If the trend continues, said shooter most likely will have a rapid-fire AR-15 while you most likely will have a concealed hand-gun. Hardly a fair match up. For a new shooter, a handgun is accurate up to 7-10 meters (30ish feet). An AR-15 is accurate up to 100-300 meters and as a semi-automatic (a round every trigger-pull) can easily fire 30 rounds in 5-10 seconds. The Las Vegas casino shooter was shooting from a distance of over 1000 feet with a bump stock that allowed him to fire at nearly 7 rounds a second.

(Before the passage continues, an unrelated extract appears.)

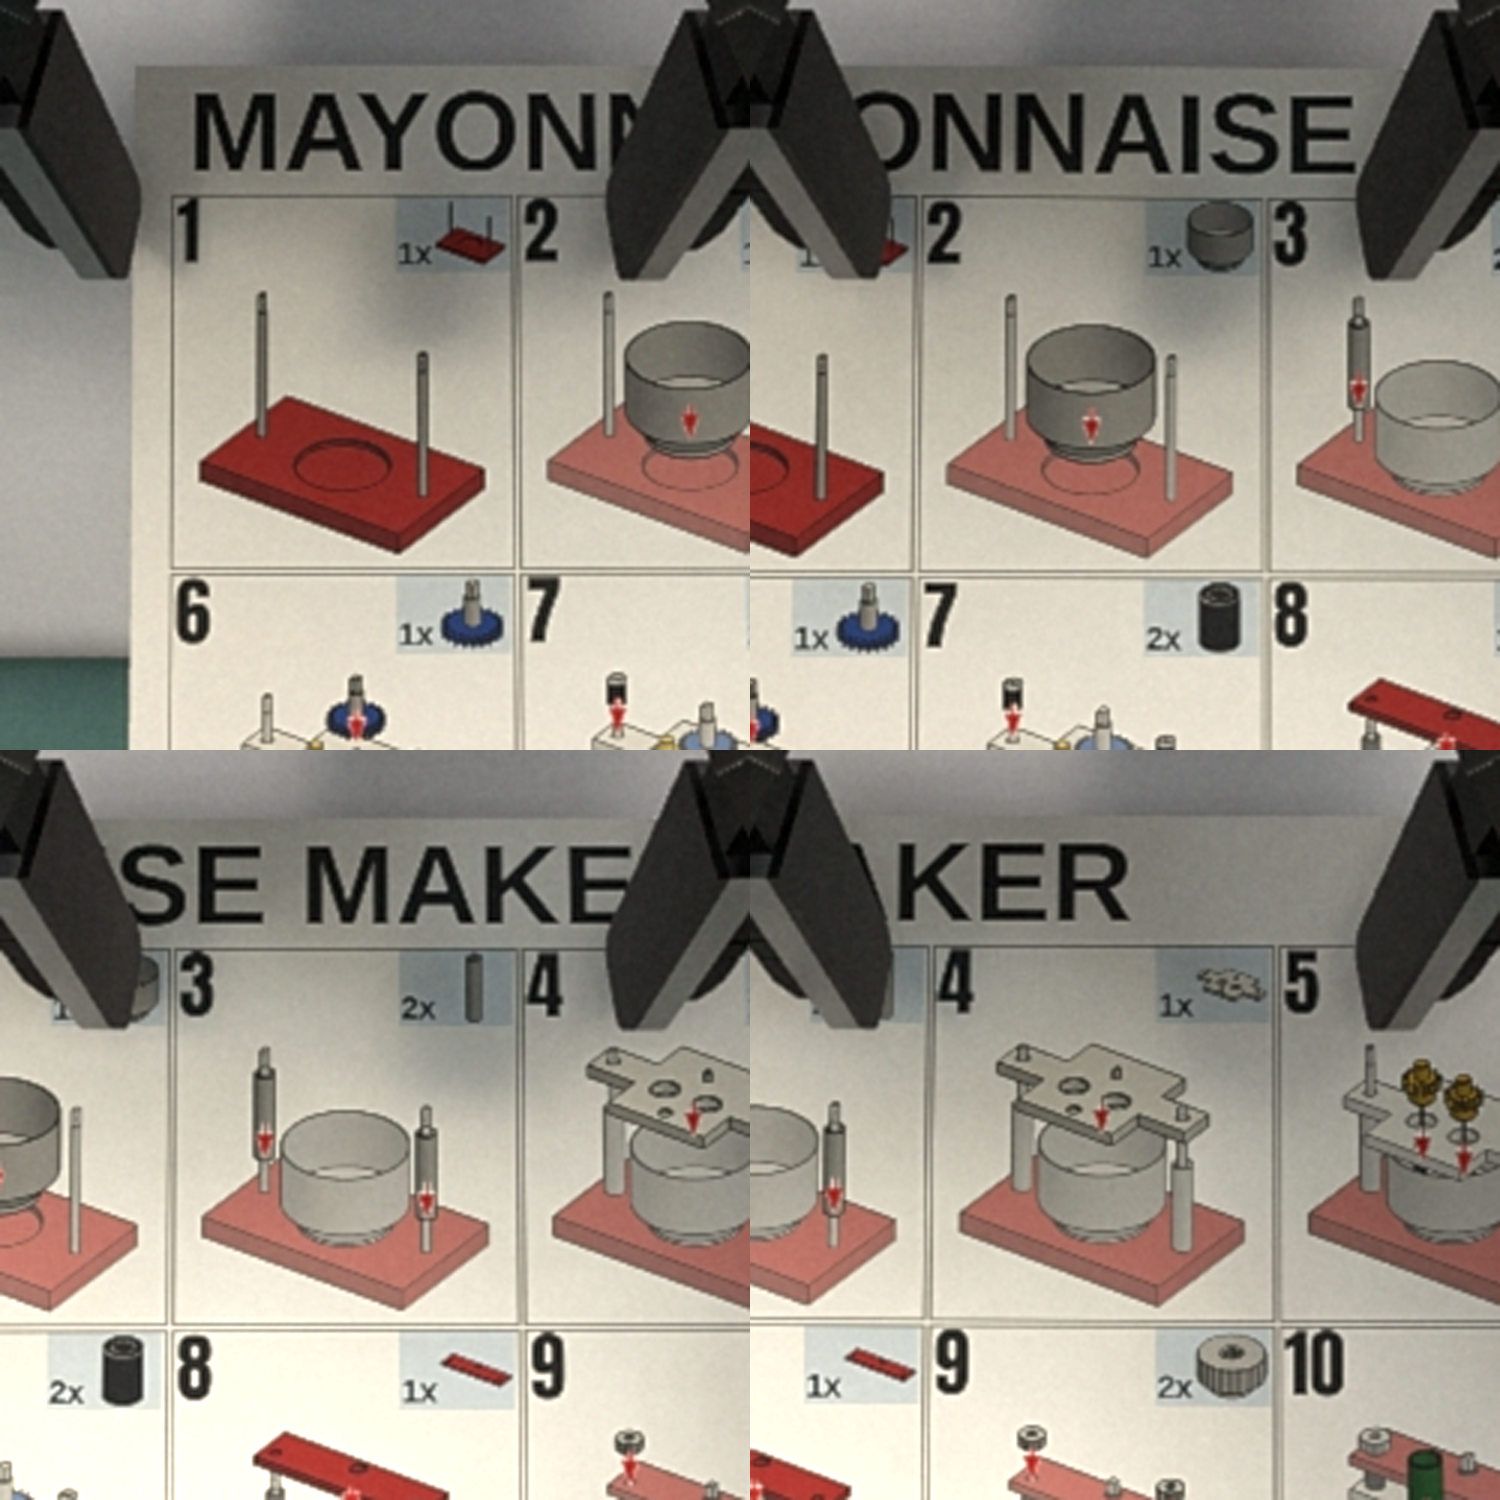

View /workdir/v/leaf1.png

The point here is that unless you train for mass shooting events and train regularly with a weapon in those scenarios you most likely are not going to be helpful. You may actually be a liability when law enforcement shows up. With you and your gun and the shooter, the scene becomes “multiple shooters” until proven otherwise (Go back to my sheriff compadres’ remarks: You can’t trust anyone”). Possibly you’re as likely to be shot by responding officers as is the actual shooter. (You are also not wearing a name tag that says “Good Guy With A Gun!”)
In sum, mass shootings are catastrophic and complex events. They don’t lend themselves to simple solutions, like “the good guy — a civilian — with a gun” theory.
It feels awkward to end this essay without proposing solutions. But solutions here are way above my pay grade. But here is one suggestion. If you’re in a crowd and chaos breaks out, maybe your first impulse shouldn’t be to draw a weapon. Maybe it should be what we now teach: run, hide and only then fight. Leave the armed response to the professionals.